07 de dezembro, de 2014 | 00:00
É hora de poupar”
Economista dá dicas para aproveitar melhor o 13º salário e alerta sobre quadro de dificuldades em 2015
IPATINGA Com a primeira parcela do 13º salário em mãos, os trabalhadores podem, enfim, fazer planos para o fim do ano. O valor é um direito garantido pela Constituição Federal, e pode ser um desafogo para o bolso, dependendo da forma como for utilizado. Para sair do sufoco e também ir às compras com o salário extra”, o economista Amaury Gonçalves dá dicas para aproveitar a quantia da melhor forma.
Amaury Gonçalves explica que o trabalhador deve priorizar o pagamento de dívidas, principalmente as de cartão de crédito e cheque especial. Dessa forma, reduzirá o pagamento de juros e terá a possibilidade de entrar 2015 sem esse peso. Por outro lado, se o cidadão não tiver dívidas do tipo, mas tem um financiamento imobiliário, por exemplo, é interessante quitar ou antecipar algumas das parcelas.
Isso vai proporcionar uma folga ao longo do financiamento e ajuda a não gastar esse dinheiro com supérfluos. Há uma cultura de se gastar o 13º porque ele é extra, mas não é. Ele é resultado de um ano de trabalho e é um plus para te dar tranquilidade, principalmente para o próximo ano”, orienta. O economista acrescenta que o salário deve ser gasto com planejamento. Se o trabalhador chegar ao mês de dezembro com as contas em dia, explica, há a alternativa de fazer uma poupança e guardar para uma eventualidade futura. Além dos gastos de início de ano, como IPVA, volta às aulas, e etc.
Por outro lado, aponta o profissional, se a intenção é comprar um bem de maior valor, é possível utilizar o 13º para dar entrada, restando um valor menor a ser parcelado. O importante é não pegar o 13º para criar uma dívida de longo prazo, e aí você compromete 2015 e até mesmo o próximo ano”, salienta.
Impulso
Amaury Gonçalves alerta para que os pais não se iludam com a satisfação dos desejos das crianças, que querem o brinquedo e a roupa da moda. É preciso observar se esse desejo cabe no orçamento e na estrutura familiar. Em janeiro, o brinquedo estará jogado em um canto da casa e o dinheiro foi desperdiçado. O salário não pode ser jogado fora ou gasto de maneira descontrolada.
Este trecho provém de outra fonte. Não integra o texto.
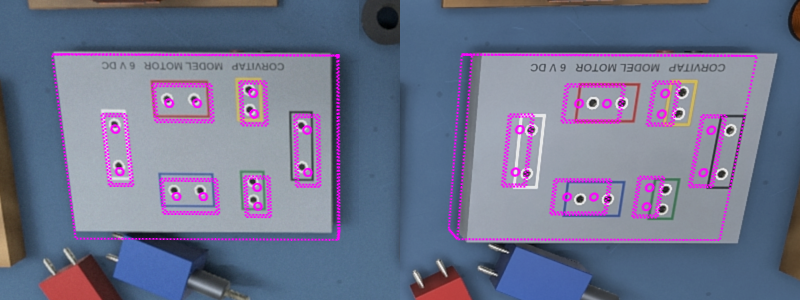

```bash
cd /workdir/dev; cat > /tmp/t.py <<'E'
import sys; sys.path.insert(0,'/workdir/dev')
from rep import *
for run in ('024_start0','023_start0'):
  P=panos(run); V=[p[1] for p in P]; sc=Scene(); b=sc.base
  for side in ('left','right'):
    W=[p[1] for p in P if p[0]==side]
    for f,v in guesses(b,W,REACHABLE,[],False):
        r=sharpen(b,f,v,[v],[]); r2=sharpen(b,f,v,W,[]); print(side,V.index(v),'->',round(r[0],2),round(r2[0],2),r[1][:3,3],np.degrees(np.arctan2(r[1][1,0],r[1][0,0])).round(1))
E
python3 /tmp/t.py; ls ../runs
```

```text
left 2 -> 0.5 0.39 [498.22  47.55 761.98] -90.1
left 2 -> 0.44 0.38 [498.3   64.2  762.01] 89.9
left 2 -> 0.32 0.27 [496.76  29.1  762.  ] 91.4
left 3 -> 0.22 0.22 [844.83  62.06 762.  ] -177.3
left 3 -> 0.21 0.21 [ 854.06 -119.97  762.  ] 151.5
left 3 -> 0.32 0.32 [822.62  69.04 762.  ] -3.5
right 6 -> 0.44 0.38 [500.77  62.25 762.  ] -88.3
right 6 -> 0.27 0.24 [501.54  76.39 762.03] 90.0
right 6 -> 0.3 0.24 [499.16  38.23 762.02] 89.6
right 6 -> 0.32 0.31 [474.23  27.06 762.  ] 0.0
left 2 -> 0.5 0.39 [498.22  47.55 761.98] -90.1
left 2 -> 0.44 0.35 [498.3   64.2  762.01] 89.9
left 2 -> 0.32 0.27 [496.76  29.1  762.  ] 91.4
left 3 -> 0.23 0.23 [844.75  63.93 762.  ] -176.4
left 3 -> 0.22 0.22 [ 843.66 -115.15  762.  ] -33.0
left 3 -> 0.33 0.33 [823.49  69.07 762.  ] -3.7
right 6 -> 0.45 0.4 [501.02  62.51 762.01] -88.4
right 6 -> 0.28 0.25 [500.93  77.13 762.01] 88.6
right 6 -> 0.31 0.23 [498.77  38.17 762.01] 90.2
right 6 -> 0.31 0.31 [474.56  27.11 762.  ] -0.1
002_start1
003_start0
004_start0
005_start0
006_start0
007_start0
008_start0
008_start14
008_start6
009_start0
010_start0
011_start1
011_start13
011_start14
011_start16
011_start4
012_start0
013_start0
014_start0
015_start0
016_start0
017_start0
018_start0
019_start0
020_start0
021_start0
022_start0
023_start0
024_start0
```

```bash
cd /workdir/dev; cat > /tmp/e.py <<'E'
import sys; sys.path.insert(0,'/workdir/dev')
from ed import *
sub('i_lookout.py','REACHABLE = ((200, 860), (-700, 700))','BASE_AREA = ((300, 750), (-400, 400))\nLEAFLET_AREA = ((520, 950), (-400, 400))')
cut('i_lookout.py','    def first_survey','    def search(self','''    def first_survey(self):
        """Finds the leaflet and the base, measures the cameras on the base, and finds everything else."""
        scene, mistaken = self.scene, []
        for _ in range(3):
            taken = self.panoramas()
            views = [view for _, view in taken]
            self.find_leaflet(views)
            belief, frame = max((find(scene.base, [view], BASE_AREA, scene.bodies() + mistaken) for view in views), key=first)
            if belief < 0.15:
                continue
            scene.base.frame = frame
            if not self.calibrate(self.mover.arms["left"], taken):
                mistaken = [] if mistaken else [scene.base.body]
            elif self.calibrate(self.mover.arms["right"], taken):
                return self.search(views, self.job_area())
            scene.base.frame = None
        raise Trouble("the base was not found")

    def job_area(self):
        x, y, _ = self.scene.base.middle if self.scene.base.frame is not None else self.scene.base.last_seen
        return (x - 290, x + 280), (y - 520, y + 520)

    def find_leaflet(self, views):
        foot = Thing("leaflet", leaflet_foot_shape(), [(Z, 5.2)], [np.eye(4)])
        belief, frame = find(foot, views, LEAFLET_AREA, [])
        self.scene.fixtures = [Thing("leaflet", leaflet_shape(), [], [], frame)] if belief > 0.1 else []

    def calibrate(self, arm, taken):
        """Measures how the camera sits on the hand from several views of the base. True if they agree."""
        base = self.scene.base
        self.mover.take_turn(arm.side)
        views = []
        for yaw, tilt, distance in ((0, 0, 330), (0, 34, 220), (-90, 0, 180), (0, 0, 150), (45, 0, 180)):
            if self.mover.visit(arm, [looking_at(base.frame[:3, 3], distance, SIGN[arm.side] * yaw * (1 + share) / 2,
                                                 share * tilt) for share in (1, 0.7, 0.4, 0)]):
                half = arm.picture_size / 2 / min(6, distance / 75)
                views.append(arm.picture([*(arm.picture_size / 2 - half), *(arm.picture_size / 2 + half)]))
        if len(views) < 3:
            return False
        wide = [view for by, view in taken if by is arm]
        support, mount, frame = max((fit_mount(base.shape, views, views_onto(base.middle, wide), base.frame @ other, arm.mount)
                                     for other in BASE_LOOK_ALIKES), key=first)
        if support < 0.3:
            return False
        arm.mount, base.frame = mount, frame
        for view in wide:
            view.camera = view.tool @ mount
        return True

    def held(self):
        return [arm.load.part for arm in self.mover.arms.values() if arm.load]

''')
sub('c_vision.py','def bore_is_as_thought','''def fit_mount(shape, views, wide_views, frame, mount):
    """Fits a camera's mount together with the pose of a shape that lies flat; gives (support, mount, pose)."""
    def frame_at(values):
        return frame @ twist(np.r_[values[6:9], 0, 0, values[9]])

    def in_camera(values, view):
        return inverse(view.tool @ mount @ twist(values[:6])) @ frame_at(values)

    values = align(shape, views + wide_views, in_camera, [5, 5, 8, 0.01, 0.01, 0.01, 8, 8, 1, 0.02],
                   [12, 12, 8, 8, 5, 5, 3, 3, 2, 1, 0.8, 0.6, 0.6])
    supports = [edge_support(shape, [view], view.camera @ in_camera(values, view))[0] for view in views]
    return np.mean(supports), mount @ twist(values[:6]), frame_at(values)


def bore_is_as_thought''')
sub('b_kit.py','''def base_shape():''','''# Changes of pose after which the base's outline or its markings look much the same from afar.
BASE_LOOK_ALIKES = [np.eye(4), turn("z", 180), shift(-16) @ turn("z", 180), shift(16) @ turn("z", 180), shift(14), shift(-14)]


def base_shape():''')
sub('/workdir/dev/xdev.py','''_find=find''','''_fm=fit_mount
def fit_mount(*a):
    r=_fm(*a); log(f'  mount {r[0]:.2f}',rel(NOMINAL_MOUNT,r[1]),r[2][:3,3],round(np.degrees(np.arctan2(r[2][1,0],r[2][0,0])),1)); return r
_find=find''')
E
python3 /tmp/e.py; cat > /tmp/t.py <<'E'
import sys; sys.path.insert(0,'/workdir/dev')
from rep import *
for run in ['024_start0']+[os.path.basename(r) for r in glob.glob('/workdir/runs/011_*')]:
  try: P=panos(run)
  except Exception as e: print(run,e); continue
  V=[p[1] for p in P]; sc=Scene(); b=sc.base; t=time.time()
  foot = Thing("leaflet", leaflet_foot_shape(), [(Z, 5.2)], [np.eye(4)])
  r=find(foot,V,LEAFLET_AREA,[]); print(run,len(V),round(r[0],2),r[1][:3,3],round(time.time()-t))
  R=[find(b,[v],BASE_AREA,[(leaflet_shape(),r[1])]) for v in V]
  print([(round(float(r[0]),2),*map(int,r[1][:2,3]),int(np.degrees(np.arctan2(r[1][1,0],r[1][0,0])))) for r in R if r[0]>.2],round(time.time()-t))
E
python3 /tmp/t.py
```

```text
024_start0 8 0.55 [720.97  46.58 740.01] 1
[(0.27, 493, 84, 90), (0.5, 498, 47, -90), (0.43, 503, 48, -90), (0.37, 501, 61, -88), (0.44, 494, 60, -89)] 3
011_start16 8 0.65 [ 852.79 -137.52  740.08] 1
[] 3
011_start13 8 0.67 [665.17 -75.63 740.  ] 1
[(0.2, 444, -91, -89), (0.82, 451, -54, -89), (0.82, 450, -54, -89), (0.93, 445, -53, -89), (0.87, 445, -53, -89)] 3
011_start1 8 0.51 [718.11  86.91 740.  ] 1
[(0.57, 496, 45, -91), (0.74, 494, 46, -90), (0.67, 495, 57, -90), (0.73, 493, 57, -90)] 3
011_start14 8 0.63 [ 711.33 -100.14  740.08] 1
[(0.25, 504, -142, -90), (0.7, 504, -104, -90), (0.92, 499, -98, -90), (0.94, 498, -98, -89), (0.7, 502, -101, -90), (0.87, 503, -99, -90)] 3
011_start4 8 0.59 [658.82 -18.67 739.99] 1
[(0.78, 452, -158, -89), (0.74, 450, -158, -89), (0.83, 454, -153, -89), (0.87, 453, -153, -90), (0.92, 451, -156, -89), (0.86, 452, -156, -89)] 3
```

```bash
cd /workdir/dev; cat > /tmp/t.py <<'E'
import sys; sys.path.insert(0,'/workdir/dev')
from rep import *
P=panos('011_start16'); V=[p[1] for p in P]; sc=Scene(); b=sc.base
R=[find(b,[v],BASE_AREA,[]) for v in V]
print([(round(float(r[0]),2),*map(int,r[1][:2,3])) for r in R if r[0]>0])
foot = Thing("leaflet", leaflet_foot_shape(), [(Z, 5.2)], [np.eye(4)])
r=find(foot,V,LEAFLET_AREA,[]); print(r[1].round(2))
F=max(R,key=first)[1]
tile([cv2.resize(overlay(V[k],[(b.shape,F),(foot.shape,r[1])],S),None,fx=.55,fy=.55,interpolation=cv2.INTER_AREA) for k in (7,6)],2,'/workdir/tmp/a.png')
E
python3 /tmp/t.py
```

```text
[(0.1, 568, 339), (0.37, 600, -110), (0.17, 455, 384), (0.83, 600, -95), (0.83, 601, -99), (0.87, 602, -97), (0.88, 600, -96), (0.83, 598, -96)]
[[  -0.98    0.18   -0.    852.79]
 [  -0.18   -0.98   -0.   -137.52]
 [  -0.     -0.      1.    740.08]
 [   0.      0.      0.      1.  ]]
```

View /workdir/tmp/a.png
É preferível, que as pessoas pensem com perspectiva no futuro. É importante fazer um planejamento dos gastos e saber se a renda que tem dará conta de pagar todas essas despesas, e o 13º pode ajudar nesse equilíbrio”, avalia.
O economista aponta, ainda, que este salário de fim de ano é um desafogo, principalmente porque a economia não apresenta um crescimento desejável”, e o aumento do salário mínimo será de apenas 1%, reajuste menor do que nos anos anteriores. Essa redução, alerta, compromete a evolução dos gastos, porque a renda não tem aumentado na mesma proporção que no passado. Então, é importante saber que 2015 não vai ser um ano fácil, a inflação está de volta e o governo vai fazer restrições no crédito. Vai apertar um pouco essa liberalidade de consumo, os juros estão elevados, não é hora de gastar, é hora de poupar”, concluiu.
Juros do cheque especial e cartão de crédito batem recordes
Estudos divulgados nessa sexta-feira, 5, mostram que duas modalidades de crédito estão com patamares de juros proibitivos nesse fim de ano. A taxa média de 187,8% ao ano no cheque especial é um risco para o orçamento doméstico, apontam especialistas. A taxa é a maior desde 1999, quando atingiu 193,6%/ano.
No crédito rotativo do cartão de crédito, a situação é ainda mais alarmante. A Associação Nacional de Executivos de Finanças, Contabilidade e Administração (Anefac), divulgou que a taxa de juros somou expressivos 241,6% ao ano em outubro e a tendência é aumentar em dezembro.
O uso da linha do cartão de crédito rotativo (modalidade de crédito que também têm juros abusivos), porém, avançou 15,1% neste ano e 13,7% em doze meses até outubro. A inadimplência do cartão de crédito rotativo, por sua vez, atingiu 36,8% ao ano - patamar muito acima da média de 6,4% de todas as operações bancárias com pessoas físicas.
Opções
Quem precisar de dinheiro, para urgências, deve recorrer a outros meios para empréstimos. A título de exemplo, Por um crédito de R$ 1.000, um empréstimo consignado (desconto em folha de pagamento ou previdência) cobra R$ 19 de juros em 30 dias. O crédito pessoal (empréstimo feito em um banco), cobra R$ 46. No cheque especial, o juro chega a R$ 85/mês e, no rotativo do cartão, mesmo paga a parcela mínima de 15%, são R$ 91 de juros em apenas um mês.